Another observation: for the best people, it did not really matter what role they were being hired for. They would probably be fine shifting into 80% of the roles the company needed in the next two years. They would usually not be from biomanufacturing in the first place. They would have some set of transferable skills, strong first-principles intuition, and a high level of adaptability.
So sometimes agonising over the JD is only worthwhile insofar as it gets those people interested, rather than helping you find the best technical fit.
Becoming a people leader
I think the role is much more of a rollercoaster than being an IC. Some weeks are really great, whilst others can be quite stressful. Much of the role is just trying to communicate clearly to people on your team: what your expectations are, whether they are meeting them, and hearing what they say to you. The rest of it is problem solving, because problems that were not solvable by your team end up getting escalated.
I would recommend it purely because I think it has benefitted me outside of work in my ability to communicate, handle conflict, and set clear boundaries. The job itself I personally found to be enjoyable due to the extremely capable people I was leading, and working closely with them. I benefitted more from them challenging me and pushing me to improve than they did from my “management”. The leadership element of being a team lead also stretched me all the time, and forced me to become much better at making decisions under uncertainty, frequently evaluating the impact of new information, and acting with a sense of agency.

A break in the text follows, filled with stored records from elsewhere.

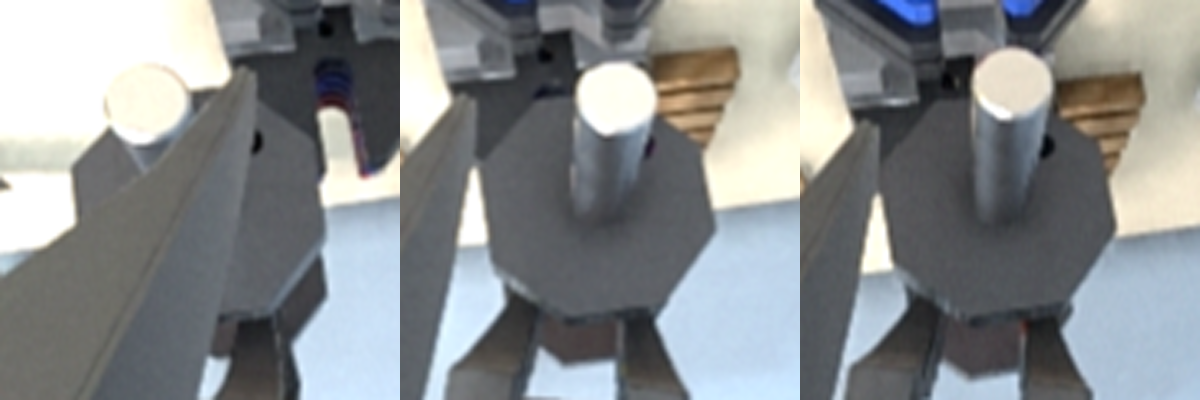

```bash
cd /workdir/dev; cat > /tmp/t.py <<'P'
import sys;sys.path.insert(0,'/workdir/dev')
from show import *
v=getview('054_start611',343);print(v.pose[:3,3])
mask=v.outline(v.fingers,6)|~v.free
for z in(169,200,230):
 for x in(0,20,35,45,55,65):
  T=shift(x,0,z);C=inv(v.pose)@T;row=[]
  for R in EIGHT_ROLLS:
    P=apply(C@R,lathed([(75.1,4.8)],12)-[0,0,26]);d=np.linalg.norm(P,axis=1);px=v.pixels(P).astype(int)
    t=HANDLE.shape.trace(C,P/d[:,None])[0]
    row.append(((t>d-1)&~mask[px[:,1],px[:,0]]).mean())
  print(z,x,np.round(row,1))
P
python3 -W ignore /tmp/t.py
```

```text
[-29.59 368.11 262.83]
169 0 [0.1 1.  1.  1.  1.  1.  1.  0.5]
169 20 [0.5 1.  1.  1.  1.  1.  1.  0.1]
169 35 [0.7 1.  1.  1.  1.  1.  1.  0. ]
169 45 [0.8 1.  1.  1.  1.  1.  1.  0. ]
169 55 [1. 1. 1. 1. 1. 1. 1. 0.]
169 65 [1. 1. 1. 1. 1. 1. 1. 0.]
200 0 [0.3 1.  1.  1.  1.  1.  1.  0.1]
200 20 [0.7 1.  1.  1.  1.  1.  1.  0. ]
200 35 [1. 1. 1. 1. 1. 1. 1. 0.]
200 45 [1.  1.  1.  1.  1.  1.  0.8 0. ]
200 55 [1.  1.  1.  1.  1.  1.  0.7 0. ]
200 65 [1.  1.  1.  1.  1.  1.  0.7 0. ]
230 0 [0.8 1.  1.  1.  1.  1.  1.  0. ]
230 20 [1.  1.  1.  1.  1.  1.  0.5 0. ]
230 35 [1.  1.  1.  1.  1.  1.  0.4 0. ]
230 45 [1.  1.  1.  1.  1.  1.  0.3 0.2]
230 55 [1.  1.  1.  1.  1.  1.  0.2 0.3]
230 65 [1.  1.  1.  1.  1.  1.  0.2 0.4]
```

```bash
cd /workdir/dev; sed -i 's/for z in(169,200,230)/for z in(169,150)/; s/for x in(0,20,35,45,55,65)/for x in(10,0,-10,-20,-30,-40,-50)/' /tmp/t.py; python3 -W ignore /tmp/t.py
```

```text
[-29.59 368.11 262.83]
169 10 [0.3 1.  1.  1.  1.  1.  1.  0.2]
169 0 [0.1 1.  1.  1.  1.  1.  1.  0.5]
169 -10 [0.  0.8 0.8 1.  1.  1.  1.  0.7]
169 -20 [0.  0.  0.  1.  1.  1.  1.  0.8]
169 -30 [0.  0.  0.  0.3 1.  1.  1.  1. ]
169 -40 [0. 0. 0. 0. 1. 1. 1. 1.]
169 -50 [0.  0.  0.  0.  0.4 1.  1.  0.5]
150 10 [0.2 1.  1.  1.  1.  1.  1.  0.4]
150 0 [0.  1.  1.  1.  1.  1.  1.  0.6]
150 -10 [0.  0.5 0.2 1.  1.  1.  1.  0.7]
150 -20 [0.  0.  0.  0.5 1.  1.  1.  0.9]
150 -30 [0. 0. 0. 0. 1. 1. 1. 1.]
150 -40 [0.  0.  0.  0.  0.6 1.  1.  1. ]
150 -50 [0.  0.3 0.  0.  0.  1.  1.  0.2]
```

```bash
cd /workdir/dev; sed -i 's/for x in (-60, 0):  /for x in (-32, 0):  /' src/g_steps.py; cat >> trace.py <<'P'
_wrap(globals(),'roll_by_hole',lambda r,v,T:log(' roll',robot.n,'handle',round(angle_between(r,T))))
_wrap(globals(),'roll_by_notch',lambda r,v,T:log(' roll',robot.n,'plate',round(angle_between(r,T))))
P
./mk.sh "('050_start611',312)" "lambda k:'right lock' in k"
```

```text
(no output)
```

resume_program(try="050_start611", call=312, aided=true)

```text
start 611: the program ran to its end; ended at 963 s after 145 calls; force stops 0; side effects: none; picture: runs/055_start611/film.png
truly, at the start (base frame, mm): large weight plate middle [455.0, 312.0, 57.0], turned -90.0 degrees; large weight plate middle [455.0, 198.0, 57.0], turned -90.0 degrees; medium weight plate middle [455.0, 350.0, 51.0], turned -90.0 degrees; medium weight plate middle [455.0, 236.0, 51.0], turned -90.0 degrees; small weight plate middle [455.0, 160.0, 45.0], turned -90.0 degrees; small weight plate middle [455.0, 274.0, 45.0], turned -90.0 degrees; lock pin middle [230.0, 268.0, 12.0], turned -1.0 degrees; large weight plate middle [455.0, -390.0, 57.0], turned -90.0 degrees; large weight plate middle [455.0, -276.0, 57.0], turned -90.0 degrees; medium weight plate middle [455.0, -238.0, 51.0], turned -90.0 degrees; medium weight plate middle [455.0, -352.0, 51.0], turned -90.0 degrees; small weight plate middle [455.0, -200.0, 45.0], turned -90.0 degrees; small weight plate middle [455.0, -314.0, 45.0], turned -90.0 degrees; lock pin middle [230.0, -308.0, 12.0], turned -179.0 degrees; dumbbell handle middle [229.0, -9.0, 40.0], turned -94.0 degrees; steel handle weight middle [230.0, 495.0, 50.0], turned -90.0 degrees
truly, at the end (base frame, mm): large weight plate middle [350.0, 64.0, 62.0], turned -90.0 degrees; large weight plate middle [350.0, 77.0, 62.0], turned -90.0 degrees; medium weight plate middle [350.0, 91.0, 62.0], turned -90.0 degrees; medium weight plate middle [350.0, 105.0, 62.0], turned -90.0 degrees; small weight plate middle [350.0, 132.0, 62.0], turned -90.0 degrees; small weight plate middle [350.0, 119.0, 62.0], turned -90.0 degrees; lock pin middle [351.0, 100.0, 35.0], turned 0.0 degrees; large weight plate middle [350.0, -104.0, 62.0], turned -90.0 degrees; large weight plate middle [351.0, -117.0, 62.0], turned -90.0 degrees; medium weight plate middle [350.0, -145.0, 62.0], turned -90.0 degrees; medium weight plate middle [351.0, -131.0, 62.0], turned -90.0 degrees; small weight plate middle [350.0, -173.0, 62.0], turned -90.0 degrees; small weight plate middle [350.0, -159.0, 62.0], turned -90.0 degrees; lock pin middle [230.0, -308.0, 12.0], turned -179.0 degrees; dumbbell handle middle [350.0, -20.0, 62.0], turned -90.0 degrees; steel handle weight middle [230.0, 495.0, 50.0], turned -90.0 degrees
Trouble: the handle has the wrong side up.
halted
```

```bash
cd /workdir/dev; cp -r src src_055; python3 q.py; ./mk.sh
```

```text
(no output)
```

The last lesson about people is the hardest to act on. Most people I worked with were exceptional, but startups are intense. Priorities change, structures change, and the company evolves. This means that those who were hired at a particular company stage may no longer fit as well as they did before. Sometimes these people leave on their own, but other times they stay, unwilling to move on. There were a few situations like this over time, and in hindsight I think addressing them earlier would usually have been better.
That being said, Vow generally had great people and a wonderful culture. Everyone was optimistic, kind, intelligent, and extremely hardworking. We had a thorough interview process which was time-consuming but shaped a strong team.
What I’m taking with me
I learnt so much over the last three years, and had the privilege of working with awesome people on extremely engaging work. I am completely hooked by the process of building something in the real world, and the multifaceted optimisation game of manufacturing.
There are so many other lessons I could chat about, but I think these are the ones that will stick with me most.
As I step into my next role, there is so much I am bringing with me from Vow. Most of all I am bringing a sense of belief. If we were able to do what we did at Vow, so much is possible and in reach with a bit of hustle and effort. That is not to say it will be easy, but it is certainly possible, and I already know the sense of fulfilment when you make it happen.
It is not surprising that I can think of at least four companies started by Vow alumni. Whether that is just our hiring process or a sign that Vow is a pretty effective startup training ground, I am not sure, but I am betting it is a good deal of the latter.
I could go on, but let’s wrap it up here. Hopefully I can write a similar post in three years when <insert company> achieves at least 50% of what Vow did.